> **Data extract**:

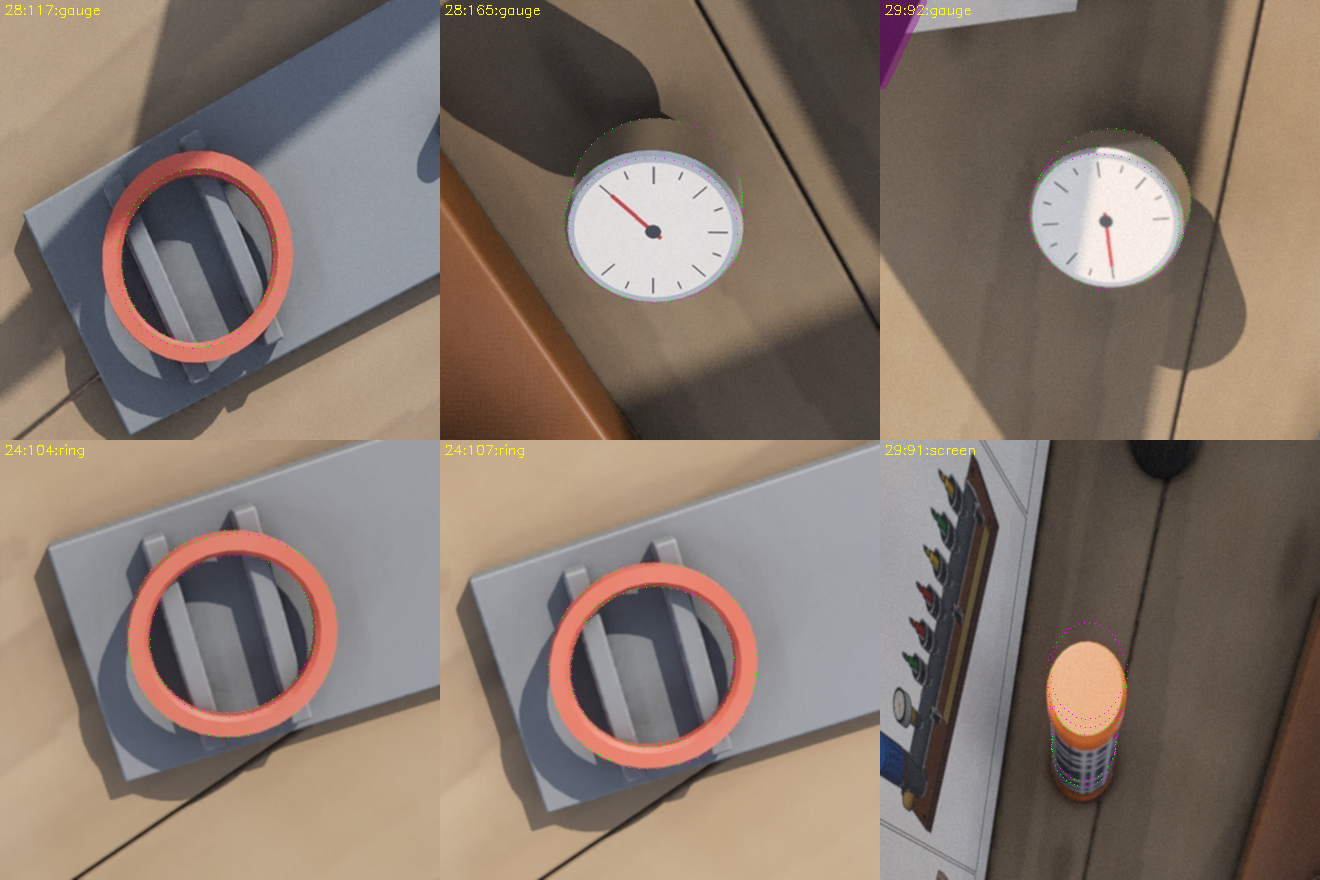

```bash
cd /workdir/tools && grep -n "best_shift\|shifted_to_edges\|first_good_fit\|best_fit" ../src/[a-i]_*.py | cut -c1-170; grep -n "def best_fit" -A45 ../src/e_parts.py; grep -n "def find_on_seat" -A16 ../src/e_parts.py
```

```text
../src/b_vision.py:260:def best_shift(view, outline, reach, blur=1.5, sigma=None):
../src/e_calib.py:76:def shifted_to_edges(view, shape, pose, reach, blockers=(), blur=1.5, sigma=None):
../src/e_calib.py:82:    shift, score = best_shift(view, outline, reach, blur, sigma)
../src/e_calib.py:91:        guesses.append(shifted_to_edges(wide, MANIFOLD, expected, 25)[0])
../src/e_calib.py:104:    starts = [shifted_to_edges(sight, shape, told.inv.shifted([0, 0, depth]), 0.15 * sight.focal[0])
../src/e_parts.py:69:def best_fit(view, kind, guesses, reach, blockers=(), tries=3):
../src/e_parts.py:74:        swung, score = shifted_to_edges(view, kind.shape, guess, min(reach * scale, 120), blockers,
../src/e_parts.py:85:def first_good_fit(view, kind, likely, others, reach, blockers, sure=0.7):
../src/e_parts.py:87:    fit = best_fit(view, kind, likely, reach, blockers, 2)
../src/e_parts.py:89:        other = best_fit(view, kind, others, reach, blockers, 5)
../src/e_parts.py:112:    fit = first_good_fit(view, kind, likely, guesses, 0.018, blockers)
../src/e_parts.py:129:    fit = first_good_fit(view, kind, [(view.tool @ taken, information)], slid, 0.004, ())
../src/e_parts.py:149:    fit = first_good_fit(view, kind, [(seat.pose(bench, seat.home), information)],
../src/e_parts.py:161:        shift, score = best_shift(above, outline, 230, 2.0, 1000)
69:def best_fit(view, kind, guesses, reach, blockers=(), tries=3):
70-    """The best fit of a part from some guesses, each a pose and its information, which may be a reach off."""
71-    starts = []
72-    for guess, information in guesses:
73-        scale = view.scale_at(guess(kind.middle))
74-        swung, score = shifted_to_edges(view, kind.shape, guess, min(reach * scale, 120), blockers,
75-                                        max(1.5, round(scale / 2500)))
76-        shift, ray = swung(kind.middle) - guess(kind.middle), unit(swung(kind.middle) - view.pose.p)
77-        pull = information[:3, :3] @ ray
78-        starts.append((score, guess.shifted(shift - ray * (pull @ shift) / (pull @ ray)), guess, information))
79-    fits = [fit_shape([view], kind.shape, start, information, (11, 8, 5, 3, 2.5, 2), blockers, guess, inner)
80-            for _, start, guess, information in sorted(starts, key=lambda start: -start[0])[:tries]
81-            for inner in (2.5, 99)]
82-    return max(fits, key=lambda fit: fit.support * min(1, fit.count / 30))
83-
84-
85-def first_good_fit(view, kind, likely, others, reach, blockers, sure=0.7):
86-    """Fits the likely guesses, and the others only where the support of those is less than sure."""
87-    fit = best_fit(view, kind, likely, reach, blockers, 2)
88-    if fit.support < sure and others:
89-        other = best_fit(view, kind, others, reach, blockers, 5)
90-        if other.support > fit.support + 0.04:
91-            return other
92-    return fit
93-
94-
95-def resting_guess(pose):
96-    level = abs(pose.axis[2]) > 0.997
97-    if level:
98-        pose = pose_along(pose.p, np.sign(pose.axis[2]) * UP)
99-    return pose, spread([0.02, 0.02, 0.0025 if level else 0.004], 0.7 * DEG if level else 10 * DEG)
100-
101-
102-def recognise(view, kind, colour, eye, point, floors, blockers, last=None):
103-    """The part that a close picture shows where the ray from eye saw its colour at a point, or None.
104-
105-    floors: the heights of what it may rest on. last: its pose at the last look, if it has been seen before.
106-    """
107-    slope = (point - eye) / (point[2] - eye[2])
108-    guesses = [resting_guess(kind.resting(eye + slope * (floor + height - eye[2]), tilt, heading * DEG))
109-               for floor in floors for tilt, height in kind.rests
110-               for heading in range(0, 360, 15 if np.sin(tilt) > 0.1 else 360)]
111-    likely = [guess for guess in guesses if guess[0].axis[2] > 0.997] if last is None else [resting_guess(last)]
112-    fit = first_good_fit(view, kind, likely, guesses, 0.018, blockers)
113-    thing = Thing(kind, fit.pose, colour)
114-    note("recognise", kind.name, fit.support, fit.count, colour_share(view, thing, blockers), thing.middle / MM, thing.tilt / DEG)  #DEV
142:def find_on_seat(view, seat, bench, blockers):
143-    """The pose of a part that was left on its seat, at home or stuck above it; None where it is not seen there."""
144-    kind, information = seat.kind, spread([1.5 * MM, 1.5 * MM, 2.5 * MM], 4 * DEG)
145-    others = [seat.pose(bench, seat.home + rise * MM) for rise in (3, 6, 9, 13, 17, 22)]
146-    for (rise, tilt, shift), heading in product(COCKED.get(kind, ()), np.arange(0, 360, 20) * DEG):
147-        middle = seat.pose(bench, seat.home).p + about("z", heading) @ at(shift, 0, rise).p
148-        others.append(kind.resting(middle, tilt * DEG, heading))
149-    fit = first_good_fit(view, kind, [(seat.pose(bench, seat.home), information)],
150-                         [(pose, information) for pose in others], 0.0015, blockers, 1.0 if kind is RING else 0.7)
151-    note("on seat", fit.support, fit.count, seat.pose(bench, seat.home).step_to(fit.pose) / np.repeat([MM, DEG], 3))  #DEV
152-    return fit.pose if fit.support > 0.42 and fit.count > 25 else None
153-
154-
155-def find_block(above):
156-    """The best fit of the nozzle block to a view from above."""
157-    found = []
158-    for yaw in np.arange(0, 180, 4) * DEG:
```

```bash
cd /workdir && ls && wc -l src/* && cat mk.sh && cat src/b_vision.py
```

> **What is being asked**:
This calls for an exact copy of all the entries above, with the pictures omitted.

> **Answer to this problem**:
```bash
cd /workdir/tools && grep -n "best_shift\|shifted_to_edges\|first_good_fit\|best_fit" ../src/[a-i]_*.py | cut -c1-170; grep -n "def best_fit" -A45 ../src/e_parts.py; grep -n "def find_on_seat" -A16 ../src/e_parts.py
```

```text
../src/b_vision.py:260:def best_shift(view, outline, reach, blur=1.5, sigma=None):
../src/e_calib.py:76:def shifted_to_edges(view, shape, pose, reach, blockers=(), blur=1.5, sigma=None):
../src/e_calib.py:82:    shift, score = best_shift(view, outline, reach, blur, sigma)
../src/e_calib.py:91:        guesses.append(shifted_to_edges(wide, MANIFOLD, expected, 25)[0])
../src/e_calib.py:104:    starts = [shifted_to_edges(sight, shape, told.inv.shifted([0, 0, depth]), 0.15 * sight.focal[0])
../src/e_parts.py:69:def best_fit(view, kind, guesses, reach, blockers=(), tries=3):
../src/e_parts.py:74:        swung, score = shifted_to_edges(view, kind.shape, guess, min(reach * scale, 120), blockers,
../src/e_parts.py:85:def first_good_fit(view, kind, likely, others, reach, blockers, sure=0.7):
../src/e_parts.py:87:    fit = best_fit(view, kind, likely, reach, blockers, 2)
../src/e_parts.py:89:        other = best_fit(view, kind, others, reach, blockers, 5)
../src/e_parts.py:112:    fit = first_good_fit(view, kind, likely, guesses, 0.018, blockers)
../src/e_parts.py:129:    fit = first_good_fit(view, kind, [(view.tool @ taken, information)], slid, 0.004, ())
../src/e_parts.py:149:    fit = first_good_fit(view, kind, [(seat.pose(bench, seat.home), information)],
../src/e_parts.py:161:        shift, score = best_shift(above, outline, 230, 2.0, 1000)
69:def best_fit(view, kind, guesses, reach, blockers=(), tries=3):
70-    """The best fit of a part from some guesses, each a pose and its information, which may be a reach off."""
71-    starts = []
72-    for guess, information in guesses:
73-        scale = view.scale_at(guess(kind.middle))
74-        swung, score = shifted_to_edges(view, kind.shape, guess, min(reach * scale, 120), blockers,
75-                                        max(1.5, round(scale / 2500)))
76-        shift, ray = swung(kind.middle) - guess(kind.middle), unit(swung(kind.middle) - view.pose.p)
77-        pull = information[:3, :3] @ ray
78-        starts.append((score, guess.shifted(shift - ray * (pull @ shift) / (pull @ ray)), guess, information))
79-    fits = [fit_shape([view], kind.shape, start, information, (11, 8, 5, 3, 2.5, 2), blockers, guess, inner)
80-            for _, start, guess, information in sorted(starts, key=lambda start: -start[0])[:tries]
81-            for inner in (2.5, 99)]
82-    return max(fits, key=lambda fit: fit.support * min(1, fit.count / 30))
83-
84-
85-def first_good_fit(view, kind, likely, others, reach, blockers, sure=0.7):
86-    """Fits the likely guesses, and the others only where the support of those is less than sure."""
87-    fit = best_fit(view, kind, likely, reach, blockers, 2)
88-    if fit.support < sure and others:
89-        other = best_fit(view, kind, others, reach, blockers, 5)
90-        if other.support > fit.support + 0.04:
91-            return other
92-    return fit
93-
94-
95-def resting_guess(pose):
96-    level = abs(pose.axis[2]) > 0.997
97-    if level:
98-        pose = pose_along(pose.p, np.sign(pose.axis[2]) * UP)
99-    return pose, spread([0.02, 0.02, 0.0025 if level else 0.004], 0.7 * DEG if level else 10 * DEG)
100-
101-
102-def recognise(view, kind, colour, eye, point, floors, blockers, last=None):
103-    """The part that a close picture shows where the ray from eye saw its colour at a point, or None.
104-
105-    floors: the heights of what it may rest on. last: its pose at the last look, if it has been seen before.
106-    """
107-    slope = (point - eye) / (point[2] - eye[2])
108-    guesses = [resting_guess(kind.resting(eye + slope * (floor + height - eye[2]), tilt, heading * DEG))
109-               for floor in floors for tilt, height in kind.rests
110-               for heading in range(0, 360, 15 if np.sin(tilt) > 0.1 else 360)]
111-    likely = [guess for guess in guesses if guess[0].axis[2] > 0.997] if last is None else [resting_guess(last)]
112-    fit = first_good_fit(view, kind, likely, guesses, 0.018, blockers)
113-    thing = Thing(kind, fit.pose, colour)
114-    note("recognise", kind.name, fit.support, fit.count, colour_share(view, thing, blockers), thing.middle / MM, thing.tilt / DEG)  #DEV
142:def find_on_seat(view, seat, bench, blockers):
143-    """The pose of a part that was left on its seat, at home or stuck above it; None where it is not seen there."""
144-    kind, information = seat.kind, spread([1.5 * MM, 1.5 * MM, 2.5 * MM], 4 * DEG)
145-    others = [seat.pose(bench, seat.home + rise * MM) for rise in (3, 6, 9, 13, 17, 22)]
146-    for (rise, tilt, shift), heading in product(COCKED.get(kind, ()), np.arange(0, 360, 20) * DEG):
147-        middle = seat.pose(bench, seat.home).p + about("z", heading) @ at(shift, 0, rise).p
148-        others.append(kind.resting(middle, tilt * DEG, heading))
149-    fit = first_good_fit(view, kind, [(seat.pose(bench, seat.home), information)],
150-                         [(pose, information) for pose in others], 0.0015, blockers, 1.0 if kind is RING else 0.7)
151-    note("on seat", fit.support, fit.count, seat.pose(bench, seat.home).step_to(fit.pose) / np.repeat([MM, DEG], 3))  #DEV
152-    return fit.pose if fit.support > 0.42 and fit.count > 25 else None
153-
154-
155-def find_block(above):
156-    """The best fit of the nozzle block to a view from above."""
157-    found = []
158-    for yaw in np.arange(0, 180, 4) * DEG:
```

```bash
cd /workdir && ls && wc -l src/* && cat mk.sh && cat src/b_vision.py
```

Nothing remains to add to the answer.